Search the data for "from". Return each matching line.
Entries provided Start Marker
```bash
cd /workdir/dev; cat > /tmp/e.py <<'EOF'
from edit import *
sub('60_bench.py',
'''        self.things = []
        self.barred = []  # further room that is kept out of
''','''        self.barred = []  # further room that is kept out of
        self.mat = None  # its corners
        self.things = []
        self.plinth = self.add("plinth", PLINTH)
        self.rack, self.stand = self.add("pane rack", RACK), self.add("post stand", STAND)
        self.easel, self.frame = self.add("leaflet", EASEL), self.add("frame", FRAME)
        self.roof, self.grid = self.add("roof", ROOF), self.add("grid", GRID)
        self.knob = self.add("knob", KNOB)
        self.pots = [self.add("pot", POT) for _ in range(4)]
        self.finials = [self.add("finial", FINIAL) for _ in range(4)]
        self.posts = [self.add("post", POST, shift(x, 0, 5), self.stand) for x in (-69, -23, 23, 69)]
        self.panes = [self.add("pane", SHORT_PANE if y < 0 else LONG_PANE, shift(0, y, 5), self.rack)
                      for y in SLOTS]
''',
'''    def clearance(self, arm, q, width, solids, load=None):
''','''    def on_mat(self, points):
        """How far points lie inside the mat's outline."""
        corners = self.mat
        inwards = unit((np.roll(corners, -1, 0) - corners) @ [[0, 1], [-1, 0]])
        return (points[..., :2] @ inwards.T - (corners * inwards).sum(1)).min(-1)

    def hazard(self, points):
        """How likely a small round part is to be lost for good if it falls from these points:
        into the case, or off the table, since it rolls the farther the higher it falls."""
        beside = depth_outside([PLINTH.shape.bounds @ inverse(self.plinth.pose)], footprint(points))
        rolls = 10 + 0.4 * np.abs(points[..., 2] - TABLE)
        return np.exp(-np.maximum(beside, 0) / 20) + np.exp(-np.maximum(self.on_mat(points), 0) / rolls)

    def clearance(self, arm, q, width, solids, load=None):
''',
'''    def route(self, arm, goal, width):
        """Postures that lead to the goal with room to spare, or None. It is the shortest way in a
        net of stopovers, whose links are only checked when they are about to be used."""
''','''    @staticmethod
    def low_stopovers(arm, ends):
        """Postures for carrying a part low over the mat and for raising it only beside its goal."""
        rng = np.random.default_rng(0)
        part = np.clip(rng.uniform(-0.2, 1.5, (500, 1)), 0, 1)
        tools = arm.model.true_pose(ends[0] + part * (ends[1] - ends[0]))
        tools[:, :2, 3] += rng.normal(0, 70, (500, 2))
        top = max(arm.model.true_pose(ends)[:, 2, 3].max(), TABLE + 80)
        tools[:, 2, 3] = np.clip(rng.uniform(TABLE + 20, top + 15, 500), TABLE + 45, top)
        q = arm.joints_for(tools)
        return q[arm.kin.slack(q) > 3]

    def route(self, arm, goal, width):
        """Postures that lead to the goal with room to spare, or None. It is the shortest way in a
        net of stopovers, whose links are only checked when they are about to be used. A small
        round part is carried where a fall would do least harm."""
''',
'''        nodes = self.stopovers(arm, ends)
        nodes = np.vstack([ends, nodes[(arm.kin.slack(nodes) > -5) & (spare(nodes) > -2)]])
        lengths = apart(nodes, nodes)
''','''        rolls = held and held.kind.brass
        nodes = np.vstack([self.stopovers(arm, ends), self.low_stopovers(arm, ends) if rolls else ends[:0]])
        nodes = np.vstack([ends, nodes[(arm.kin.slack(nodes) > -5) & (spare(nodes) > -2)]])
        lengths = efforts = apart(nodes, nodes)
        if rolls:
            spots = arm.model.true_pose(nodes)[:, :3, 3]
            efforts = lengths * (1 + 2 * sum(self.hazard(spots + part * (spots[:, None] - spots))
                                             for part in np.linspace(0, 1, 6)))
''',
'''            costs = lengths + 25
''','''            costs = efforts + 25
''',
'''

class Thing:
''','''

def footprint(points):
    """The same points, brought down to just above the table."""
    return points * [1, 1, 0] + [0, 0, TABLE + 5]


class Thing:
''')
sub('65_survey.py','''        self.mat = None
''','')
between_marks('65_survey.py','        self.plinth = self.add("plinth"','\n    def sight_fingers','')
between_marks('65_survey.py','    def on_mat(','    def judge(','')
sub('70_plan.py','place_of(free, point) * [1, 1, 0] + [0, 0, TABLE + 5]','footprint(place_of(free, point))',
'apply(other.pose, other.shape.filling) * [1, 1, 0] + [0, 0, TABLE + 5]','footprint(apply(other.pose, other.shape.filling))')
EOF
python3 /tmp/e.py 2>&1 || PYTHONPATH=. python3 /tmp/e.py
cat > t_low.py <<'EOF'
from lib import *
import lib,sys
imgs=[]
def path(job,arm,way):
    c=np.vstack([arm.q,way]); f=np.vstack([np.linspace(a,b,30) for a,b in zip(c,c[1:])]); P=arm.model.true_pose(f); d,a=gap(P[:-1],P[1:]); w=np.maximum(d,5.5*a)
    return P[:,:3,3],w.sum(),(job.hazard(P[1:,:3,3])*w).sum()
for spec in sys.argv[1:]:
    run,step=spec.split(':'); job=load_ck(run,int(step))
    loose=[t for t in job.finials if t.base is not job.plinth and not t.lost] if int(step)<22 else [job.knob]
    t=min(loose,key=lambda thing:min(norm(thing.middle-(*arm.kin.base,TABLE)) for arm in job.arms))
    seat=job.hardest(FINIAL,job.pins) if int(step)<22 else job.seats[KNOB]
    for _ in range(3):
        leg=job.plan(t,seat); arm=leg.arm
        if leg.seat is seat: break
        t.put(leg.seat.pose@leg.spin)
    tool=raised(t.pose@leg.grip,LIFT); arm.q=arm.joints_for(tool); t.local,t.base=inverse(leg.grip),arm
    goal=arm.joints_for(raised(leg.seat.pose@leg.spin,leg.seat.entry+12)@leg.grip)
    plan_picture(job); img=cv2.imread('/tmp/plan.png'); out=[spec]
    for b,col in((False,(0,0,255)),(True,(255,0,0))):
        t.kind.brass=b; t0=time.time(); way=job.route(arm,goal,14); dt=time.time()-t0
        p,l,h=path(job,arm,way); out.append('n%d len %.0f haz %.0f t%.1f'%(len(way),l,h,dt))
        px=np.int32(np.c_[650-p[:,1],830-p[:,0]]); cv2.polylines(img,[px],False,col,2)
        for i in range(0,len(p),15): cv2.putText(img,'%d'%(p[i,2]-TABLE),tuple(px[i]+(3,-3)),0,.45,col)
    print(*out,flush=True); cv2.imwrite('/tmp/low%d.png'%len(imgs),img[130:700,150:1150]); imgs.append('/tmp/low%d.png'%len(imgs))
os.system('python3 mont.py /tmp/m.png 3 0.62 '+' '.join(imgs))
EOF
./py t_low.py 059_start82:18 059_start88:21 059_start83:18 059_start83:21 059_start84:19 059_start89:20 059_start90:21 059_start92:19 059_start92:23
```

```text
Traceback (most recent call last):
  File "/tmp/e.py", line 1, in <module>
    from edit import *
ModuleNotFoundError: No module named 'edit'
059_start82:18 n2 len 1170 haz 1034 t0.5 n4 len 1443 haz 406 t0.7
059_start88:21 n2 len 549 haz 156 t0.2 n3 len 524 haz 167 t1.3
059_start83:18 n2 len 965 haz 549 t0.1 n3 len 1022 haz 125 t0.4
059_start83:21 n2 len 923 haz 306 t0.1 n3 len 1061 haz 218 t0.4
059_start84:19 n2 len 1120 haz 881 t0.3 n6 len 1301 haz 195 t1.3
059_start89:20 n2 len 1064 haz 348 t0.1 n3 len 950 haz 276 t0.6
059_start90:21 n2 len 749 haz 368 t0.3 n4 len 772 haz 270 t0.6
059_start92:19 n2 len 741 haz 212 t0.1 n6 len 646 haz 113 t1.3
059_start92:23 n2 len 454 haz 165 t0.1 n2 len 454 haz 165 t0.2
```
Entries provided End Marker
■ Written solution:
from edit import *
        """How likely a small round part is to be lost for good if it falls from these points:
from lib import *
    from edit import *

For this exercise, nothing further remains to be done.